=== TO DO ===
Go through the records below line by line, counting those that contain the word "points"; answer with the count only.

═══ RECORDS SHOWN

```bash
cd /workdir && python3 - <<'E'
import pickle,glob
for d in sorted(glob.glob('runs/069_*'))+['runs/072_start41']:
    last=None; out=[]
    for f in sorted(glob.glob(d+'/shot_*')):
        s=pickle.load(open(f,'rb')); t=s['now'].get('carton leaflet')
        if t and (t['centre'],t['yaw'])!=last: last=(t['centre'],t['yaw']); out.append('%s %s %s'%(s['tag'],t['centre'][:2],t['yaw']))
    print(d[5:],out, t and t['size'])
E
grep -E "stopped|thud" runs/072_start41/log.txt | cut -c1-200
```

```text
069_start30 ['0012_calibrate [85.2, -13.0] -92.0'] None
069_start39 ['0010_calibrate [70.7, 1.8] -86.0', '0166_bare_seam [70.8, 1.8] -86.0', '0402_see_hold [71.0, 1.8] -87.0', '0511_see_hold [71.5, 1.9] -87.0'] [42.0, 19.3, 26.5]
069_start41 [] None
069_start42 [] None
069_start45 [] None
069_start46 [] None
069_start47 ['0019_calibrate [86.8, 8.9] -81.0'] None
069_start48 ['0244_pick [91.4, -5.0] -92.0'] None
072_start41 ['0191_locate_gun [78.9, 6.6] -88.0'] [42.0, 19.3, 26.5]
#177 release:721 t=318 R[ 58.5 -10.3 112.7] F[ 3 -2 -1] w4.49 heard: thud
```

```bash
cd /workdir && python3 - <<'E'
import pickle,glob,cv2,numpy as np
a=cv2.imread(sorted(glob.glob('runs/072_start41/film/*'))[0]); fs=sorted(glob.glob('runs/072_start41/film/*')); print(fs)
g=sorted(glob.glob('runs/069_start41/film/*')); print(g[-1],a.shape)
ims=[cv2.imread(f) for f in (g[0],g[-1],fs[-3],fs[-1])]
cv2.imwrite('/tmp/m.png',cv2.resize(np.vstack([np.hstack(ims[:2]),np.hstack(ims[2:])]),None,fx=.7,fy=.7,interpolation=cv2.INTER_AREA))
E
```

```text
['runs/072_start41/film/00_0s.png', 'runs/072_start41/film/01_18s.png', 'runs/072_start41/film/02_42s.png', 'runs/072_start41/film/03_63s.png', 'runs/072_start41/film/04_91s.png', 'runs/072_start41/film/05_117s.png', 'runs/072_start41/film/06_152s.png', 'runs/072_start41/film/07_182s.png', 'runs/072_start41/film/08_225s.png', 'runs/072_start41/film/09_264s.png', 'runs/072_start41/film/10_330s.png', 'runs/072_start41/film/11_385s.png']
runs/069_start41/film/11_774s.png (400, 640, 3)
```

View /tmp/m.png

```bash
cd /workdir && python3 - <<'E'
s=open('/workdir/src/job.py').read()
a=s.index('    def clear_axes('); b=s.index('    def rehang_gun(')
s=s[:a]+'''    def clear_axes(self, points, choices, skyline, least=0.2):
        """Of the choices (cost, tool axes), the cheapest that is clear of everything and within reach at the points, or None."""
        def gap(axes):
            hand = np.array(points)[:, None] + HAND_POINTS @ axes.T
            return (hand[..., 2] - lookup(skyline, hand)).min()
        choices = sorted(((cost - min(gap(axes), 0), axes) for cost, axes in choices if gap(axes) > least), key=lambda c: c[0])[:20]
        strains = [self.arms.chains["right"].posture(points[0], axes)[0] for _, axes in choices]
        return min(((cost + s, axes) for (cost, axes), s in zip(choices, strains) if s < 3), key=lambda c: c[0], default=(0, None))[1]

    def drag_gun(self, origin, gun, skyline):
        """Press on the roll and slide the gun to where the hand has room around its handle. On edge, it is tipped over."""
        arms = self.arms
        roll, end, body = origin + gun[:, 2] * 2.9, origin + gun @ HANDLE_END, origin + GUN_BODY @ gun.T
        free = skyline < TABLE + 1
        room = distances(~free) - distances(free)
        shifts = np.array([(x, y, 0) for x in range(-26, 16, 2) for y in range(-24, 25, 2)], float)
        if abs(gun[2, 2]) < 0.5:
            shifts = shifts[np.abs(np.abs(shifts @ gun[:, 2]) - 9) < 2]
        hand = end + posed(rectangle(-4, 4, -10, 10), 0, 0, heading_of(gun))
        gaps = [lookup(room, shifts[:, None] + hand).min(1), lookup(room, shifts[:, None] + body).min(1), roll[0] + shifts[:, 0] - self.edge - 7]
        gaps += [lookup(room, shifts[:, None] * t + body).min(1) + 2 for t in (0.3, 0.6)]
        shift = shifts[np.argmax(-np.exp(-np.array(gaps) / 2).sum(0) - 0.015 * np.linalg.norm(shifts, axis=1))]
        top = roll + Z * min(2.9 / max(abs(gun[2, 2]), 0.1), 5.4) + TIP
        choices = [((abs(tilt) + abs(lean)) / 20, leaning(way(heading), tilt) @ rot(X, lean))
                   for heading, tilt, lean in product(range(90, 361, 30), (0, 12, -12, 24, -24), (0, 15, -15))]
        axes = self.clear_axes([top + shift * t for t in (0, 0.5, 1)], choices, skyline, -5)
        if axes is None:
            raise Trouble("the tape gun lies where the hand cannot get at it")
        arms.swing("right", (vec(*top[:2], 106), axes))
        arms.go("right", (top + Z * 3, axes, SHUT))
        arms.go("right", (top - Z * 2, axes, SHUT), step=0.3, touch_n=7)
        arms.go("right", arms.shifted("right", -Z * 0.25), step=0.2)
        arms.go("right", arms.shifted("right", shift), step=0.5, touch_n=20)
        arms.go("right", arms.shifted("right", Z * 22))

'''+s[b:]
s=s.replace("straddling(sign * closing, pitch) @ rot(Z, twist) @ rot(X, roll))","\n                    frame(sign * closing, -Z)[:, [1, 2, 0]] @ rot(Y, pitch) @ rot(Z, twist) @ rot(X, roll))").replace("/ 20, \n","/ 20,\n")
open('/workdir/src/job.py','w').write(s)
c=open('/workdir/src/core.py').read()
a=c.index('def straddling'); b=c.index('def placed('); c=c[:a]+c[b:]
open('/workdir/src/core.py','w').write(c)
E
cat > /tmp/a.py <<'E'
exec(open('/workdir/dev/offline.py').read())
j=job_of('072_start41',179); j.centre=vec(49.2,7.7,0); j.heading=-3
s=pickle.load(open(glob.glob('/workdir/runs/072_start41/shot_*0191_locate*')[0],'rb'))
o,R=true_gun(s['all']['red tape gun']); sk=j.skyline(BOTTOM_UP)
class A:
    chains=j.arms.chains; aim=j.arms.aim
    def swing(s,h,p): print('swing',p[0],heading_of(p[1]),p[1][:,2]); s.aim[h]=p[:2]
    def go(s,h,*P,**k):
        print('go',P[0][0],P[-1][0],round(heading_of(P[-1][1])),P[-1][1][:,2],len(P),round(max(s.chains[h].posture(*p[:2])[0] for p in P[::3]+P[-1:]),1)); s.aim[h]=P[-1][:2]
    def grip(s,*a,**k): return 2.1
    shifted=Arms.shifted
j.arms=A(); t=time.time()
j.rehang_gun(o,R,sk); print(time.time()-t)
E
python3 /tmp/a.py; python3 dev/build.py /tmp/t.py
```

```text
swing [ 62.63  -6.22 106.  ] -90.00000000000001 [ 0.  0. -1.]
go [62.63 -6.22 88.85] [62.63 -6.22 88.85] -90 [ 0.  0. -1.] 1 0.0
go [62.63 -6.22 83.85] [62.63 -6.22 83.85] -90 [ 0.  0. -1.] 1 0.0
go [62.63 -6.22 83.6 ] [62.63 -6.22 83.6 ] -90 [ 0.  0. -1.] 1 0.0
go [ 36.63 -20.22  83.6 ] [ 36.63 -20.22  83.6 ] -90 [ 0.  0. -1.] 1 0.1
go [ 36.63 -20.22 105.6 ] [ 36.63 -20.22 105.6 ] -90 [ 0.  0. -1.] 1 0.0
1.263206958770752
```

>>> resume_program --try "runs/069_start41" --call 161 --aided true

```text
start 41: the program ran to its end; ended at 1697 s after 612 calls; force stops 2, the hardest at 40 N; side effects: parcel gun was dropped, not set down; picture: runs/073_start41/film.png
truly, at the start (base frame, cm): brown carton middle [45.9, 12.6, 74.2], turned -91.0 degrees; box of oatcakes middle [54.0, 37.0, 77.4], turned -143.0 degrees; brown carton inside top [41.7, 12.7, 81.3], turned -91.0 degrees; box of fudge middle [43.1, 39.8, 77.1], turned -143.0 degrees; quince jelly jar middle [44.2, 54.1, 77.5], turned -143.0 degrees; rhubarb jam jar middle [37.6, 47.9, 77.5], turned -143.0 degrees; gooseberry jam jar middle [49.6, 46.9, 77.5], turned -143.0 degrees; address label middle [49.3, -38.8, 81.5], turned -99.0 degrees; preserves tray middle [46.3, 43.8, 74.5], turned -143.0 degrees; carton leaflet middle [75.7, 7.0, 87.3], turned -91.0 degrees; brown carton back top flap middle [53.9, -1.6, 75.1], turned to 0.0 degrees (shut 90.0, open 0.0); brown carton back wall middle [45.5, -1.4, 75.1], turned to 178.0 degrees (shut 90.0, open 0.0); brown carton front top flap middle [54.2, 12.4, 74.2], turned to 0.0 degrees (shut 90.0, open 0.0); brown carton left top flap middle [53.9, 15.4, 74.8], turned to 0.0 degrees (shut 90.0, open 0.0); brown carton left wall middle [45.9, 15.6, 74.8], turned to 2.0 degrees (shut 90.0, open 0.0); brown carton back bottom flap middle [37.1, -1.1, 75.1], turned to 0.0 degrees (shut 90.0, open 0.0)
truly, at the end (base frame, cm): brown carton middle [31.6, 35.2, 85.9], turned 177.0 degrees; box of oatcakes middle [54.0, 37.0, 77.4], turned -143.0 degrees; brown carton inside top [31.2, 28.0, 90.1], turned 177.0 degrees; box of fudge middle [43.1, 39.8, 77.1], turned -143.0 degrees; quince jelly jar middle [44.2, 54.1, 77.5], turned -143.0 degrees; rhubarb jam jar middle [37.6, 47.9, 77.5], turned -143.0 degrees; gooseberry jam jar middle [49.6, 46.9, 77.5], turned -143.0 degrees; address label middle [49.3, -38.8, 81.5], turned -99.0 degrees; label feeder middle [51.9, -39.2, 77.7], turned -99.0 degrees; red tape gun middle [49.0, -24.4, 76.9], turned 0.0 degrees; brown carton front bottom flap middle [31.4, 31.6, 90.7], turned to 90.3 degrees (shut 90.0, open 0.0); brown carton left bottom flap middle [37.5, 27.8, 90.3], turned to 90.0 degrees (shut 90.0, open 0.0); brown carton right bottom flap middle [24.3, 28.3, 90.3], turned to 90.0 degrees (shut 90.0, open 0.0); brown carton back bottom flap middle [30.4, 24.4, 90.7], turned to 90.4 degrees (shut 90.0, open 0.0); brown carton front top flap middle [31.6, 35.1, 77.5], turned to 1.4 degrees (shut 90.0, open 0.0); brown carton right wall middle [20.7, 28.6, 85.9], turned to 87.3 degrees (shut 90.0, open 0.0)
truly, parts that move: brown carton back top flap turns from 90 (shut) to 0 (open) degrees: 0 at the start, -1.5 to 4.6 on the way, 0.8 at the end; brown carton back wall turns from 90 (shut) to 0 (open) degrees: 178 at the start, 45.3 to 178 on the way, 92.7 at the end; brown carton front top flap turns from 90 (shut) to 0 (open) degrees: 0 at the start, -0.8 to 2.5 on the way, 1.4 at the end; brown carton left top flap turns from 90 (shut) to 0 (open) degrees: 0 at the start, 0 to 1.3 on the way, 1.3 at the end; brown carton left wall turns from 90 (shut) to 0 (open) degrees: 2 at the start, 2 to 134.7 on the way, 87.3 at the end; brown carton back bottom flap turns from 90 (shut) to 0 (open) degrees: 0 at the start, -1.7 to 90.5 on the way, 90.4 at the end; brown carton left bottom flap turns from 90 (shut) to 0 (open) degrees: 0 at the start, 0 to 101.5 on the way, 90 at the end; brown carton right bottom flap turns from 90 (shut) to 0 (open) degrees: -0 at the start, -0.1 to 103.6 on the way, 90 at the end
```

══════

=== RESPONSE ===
4